- Born: Sekou Kimathi Sinclair Smith May 15, 1972 Grand Rapids, Michigan, U.S.
- Died: January 26, 2021 (aged 48) Marietta, Georgia, U.S.
- Education: Jackson State University
- Occupation: Sportswriter
- Spouse: Heather
- Children: 3

= Sekou Smith =

American sportswriter (1972–2021)

Sekou Kimathi Sinclair Smith (May 15, 1972 – January 26, 2021) was an American sportswriter who covered the National Basketball Association (NBA).

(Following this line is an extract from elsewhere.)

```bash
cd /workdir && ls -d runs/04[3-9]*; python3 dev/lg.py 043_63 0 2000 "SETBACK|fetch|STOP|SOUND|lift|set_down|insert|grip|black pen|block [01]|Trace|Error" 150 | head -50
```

== Early life and education ==
Smith was a native of Grand Rapids, Michigan. He graduated from Jackson State University in 1997 with a bachelor's degree in communications.

== Career ==
He covered college football, basketball, and baseball for The Clarion-Ledger from 1994 until 2001, during his university studies and after. Smith was an NBA beat writer for four years each at The Indianapolis Star and The Atlanta Journal-Constitution. He started working at Turner Broadcasting as a senior analyst for NBA Digital in November 2009. He also worked as the creator and author of Sekou Smith's Hang Time Blog on NBA.com, a host of The Hang Time Podcast, and a Senior Analyst on NBA TV’s The Beat. Smith was one of the small number of journalists inside the NBA's bubble at the Walt Disney World Resort in Orlando, Florida, covering the 2020 playoffs and the NBA Finals.

Smith mentored many colleagues as a member of the National Association of Black Journalists.

== Personal life and death ==
Smith was married to his wife, Heather, with whom he had three children.

He died of complications from COVID-19 in Marietta, Georgia, on January 26, 2021, at the age of 48.